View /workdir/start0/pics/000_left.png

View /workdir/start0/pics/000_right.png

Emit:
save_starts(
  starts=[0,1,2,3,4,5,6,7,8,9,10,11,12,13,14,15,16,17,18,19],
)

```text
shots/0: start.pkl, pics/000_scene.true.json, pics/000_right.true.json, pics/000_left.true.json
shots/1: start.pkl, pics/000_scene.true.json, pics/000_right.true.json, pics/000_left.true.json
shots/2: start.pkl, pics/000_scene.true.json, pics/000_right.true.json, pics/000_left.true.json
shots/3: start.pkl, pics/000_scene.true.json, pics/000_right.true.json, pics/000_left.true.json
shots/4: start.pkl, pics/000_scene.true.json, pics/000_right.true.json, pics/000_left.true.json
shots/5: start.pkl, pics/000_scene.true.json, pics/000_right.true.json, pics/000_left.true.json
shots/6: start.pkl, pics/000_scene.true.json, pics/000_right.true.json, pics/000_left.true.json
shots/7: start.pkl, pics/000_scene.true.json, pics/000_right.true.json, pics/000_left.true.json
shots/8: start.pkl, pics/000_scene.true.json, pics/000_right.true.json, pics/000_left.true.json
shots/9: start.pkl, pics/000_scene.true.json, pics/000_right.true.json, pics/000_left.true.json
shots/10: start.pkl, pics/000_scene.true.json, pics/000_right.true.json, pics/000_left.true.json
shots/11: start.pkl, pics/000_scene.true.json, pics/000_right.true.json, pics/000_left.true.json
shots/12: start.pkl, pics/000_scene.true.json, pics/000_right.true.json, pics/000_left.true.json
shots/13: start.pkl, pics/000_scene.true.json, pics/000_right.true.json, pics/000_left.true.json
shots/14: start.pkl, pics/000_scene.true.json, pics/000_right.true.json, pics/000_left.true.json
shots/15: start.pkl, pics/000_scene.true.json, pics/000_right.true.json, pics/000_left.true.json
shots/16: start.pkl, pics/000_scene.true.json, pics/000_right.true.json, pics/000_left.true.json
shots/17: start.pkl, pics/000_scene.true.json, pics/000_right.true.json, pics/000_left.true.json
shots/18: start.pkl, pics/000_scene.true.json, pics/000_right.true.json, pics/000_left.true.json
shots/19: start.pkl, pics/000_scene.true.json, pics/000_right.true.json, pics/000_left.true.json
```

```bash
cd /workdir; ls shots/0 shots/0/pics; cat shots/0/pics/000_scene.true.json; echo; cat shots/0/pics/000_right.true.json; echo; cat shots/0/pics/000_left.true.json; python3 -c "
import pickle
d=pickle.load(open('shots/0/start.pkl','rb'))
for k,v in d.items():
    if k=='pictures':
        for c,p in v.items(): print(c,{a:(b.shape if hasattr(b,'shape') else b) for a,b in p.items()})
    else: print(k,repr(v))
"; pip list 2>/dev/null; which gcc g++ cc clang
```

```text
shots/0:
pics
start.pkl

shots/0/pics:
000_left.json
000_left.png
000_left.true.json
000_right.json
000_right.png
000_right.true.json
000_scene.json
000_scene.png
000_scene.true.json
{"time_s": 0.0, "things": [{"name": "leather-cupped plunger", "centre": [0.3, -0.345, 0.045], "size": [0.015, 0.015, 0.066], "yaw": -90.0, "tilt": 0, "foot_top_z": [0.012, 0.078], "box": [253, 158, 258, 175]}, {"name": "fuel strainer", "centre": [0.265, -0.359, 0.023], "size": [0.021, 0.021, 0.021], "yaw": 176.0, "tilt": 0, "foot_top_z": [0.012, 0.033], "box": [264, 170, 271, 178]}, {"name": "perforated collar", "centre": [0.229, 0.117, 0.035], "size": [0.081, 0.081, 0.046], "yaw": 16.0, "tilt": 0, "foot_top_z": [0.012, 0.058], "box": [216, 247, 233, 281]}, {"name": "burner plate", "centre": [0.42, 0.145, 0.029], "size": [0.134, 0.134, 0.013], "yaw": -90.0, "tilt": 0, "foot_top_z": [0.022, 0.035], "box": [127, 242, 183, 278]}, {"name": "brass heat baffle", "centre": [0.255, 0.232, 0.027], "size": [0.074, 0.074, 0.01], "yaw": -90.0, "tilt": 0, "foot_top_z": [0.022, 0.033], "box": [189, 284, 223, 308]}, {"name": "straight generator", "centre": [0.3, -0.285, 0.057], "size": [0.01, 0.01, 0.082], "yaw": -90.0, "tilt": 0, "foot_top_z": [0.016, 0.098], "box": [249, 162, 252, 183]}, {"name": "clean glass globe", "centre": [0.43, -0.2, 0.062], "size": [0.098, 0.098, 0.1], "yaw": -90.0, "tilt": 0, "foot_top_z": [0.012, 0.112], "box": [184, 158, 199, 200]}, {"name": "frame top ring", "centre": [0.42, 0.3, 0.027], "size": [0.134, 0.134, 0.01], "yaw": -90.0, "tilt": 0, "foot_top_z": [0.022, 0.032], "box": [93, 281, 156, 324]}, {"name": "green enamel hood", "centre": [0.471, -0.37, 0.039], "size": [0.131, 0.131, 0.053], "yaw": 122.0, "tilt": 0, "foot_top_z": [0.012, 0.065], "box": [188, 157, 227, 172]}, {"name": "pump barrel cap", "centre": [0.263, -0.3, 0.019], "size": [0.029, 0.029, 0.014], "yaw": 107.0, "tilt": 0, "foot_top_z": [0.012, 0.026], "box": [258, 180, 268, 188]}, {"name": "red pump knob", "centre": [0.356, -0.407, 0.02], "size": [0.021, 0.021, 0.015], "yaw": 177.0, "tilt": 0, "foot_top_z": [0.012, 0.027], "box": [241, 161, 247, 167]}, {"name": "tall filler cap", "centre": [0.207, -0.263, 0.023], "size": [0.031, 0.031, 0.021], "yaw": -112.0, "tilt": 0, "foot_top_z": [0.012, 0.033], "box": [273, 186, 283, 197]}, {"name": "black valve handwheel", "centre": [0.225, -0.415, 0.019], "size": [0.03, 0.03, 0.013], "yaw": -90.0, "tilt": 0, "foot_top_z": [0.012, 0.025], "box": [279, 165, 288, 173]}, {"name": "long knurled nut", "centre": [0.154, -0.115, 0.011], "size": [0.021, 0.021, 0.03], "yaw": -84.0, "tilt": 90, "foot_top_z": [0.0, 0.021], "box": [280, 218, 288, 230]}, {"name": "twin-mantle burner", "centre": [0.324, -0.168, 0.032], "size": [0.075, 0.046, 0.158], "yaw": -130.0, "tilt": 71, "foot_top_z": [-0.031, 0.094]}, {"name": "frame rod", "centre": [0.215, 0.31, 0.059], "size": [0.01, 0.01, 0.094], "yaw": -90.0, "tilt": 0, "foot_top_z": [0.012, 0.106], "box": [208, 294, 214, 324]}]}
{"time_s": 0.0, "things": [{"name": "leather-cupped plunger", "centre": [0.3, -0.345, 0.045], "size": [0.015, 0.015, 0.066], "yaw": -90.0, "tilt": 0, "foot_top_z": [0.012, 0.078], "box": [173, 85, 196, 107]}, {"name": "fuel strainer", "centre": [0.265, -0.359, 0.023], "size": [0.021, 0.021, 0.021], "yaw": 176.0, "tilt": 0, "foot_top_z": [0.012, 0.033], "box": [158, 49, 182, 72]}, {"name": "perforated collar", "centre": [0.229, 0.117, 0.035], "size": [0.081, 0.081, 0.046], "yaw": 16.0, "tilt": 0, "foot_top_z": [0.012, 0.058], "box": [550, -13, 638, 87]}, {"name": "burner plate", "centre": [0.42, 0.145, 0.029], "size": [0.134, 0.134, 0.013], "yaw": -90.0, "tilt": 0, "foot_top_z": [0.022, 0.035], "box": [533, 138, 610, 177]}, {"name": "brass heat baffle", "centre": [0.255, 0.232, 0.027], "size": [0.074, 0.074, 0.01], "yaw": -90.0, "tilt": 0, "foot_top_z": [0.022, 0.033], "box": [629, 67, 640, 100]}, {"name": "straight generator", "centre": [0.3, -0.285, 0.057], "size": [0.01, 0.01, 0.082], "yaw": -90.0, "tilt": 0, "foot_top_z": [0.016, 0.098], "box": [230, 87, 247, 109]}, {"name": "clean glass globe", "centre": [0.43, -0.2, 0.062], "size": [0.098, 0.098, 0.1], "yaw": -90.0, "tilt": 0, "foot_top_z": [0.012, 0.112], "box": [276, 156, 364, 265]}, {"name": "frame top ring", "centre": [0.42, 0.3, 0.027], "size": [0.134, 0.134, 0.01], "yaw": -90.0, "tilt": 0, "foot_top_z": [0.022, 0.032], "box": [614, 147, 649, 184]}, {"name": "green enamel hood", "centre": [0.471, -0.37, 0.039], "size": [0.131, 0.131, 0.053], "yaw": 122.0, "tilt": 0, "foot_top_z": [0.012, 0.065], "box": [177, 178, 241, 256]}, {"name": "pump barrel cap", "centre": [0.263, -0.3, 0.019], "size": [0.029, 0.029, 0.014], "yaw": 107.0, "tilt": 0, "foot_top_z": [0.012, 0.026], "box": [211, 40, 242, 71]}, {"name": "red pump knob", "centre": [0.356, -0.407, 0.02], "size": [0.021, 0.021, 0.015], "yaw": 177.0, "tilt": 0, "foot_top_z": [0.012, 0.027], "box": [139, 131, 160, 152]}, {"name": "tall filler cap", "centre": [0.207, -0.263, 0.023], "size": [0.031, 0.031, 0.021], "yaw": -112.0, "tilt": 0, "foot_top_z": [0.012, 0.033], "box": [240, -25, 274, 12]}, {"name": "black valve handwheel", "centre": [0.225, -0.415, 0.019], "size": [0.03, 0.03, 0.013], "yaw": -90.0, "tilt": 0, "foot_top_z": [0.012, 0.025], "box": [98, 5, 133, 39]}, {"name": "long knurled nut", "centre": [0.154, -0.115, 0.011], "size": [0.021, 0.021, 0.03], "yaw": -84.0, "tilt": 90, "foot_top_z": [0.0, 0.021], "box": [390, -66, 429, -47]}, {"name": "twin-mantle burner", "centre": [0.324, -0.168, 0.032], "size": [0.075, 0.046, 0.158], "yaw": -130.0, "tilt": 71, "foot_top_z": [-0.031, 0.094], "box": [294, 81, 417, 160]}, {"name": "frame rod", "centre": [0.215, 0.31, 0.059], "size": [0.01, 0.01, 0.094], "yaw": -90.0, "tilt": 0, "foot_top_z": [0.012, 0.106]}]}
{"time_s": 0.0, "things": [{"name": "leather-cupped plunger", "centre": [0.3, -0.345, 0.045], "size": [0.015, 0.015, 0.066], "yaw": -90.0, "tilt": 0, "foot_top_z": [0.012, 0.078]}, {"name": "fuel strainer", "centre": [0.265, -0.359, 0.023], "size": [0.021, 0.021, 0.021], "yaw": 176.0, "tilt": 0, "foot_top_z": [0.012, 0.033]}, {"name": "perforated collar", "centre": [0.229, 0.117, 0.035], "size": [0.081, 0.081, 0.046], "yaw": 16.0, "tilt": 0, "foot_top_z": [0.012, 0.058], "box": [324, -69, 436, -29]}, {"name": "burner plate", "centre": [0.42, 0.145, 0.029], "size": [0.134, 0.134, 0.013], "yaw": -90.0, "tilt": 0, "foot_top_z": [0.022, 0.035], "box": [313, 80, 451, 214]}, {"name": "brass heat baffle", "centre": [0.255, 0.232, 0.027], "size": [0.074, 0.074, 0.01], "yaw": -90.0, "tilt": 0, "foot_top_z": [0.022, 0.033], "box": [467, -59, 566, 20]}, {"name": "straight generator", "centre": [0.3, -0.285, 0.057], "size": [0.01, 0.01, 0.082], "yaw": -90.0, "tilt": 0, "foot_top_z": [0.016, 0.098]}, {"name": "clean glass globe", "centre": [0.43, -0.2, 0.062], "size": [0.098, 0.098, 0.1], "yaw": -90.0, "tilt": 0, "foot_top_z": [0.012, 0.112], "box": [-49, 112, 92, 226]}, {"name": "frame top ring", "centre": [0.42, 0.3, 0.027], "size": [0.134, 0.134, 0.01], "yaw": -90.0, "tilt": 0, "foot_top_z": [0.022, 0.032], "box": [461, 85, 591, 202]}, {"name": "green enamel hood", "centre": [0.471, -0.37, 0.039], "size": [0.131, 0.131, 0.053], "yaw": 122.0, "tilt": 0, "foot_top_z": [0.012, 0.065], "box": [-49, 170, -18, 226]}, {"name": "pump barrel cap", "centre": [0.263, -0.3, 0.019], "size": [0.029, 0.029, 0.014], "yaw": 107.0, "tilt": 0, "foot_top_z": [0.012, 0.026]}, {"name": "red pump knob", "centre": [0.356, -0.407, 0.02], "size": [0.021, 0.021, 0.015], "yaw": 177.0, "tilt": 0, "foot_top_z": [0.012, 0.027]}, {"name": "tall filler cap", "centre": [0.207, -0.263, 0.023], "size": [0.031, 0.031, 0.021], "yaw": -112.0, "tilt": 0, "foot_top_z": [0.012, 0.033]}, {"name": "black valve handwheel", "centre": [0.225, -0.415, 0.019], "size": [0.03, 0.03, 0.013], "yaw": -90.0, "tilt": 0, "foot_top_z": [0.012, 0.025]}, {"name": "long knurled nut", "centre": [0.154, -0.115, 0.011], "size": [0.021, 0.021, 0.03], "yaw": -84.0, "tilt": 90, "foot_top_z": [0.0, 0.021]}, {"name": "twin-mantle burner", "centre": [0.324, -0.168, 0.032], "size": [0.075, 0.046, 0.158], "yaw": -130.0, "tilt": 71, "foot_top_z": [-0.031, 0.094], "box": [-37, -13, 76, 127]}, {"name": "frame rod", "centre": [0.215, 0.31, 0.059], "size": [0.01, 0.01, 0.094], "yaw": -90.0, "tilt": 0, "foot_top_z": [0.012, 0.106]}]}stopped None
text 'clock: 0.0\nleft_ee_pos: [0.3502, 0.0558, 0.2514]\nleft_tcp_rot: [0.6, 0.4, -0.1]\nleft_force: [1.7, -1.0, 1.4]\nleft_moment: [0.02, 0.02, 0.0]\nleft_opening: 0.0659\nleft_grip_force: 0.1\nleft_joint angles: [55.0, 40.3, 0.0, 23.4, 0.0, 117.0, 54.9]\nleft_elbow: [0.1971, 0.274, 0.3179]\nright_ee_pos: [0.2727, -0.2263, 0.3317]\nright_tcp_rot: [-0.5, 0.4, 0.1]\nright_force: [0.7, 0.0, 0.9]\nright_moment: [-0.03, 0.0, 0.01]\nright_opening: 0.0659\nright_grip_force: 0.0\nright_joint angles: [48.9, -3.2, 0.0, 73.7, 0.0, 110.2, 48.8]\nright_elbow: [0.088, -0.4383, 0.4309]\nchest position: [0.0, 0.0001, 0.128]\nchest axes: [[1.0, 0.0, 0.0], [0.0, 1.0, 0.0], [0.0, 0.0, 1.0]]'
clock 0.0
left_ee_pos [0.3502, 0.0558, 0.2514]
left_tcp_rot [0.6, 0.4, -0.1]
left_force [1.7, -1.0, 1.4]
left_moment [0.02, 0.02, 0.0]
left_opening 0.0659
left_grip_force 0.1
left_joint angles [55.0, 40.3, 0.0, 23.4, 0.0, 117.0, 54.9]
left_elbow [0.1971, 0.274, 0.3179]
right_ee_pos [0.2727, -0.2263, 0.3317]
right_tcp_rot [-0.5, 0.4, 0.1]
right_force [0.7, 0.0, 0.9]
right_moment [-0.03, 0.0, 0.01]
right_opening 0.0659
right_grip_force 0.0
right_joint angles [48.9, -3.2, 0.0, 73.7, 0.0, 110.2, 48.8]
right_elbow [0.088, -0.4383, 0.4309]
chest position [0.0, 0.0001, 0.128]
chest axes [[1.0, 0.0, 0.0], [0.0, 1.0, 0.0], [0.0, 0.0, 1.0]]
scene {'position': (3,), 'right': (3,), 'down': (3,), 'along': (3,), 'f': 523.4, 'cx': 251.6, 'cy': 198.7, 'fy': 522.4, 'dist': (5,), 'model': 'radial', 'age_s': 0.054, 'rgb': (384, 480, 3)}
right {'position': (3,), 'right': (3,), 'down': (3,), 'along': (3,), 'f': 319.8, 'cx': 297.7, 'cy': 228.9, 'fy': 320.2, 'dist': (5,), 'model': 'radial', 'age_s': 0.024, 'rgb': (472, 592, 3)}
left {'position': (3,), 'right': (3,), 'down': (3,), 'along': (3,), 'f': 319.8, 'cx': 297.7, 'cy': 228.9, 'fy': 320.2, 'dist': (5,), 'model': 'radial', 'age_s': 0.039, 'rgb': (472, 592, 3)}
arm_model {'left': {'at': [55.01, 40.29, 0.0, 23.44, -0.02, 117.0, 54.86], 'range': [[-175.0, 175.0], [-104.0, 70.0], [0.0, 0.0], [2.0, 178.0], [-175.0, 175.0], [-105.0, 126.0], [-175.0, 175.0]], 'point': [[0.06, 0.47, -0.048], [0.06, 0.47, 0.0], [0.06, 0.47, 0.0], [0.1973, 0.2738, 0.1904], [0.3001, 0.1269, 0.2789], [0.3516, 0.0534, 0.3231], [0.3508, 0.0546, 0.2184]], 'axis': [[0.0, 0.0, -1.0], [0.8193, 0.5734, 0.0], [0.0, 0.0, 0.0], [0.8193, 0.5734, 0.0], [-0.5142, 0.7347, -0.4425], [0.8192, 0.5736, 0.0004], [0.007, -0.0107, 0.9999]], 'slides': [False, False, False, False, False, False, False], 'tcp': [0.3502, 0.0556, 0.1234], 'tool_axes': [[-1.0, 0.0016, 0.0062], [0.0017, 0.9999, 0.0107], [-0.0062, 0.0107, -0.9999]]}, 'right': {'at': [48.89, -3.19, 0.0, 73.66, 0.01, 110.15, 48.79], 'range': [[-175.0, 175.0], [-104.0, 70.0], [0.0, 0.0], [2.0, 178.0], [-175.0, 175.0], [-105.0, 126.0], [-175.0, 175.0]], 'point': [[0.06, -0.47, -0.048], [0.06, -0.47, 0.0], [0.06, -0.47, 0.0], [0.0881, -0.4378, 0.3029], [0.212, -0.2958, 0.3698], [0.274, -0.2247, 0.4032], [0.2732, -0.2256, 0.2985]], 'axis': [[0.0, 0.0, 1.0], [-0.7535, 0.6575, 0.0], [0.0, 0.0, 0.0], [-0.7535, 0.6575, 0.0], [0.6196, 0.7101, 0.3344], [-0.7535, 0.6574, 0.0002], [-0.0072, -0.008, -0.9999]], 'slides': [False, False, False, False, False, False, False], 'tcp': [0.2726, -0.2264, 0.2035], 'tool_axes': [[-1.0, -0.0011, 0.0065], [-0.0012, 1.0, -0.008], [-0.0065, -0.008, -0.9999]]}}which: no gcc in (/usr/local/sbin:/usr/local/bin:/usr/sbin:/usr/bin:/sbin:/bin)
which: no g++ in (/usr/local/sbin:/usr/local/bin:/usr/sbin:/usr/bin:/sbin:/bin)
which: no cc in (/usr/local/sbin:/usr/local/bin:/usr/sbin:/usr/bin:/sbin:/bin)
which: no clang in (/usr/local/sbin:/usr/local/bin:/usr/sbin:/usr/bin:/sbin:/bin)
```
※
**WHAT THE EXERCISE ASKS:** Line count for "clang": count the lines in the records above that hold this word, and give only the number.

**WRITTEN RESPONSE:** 2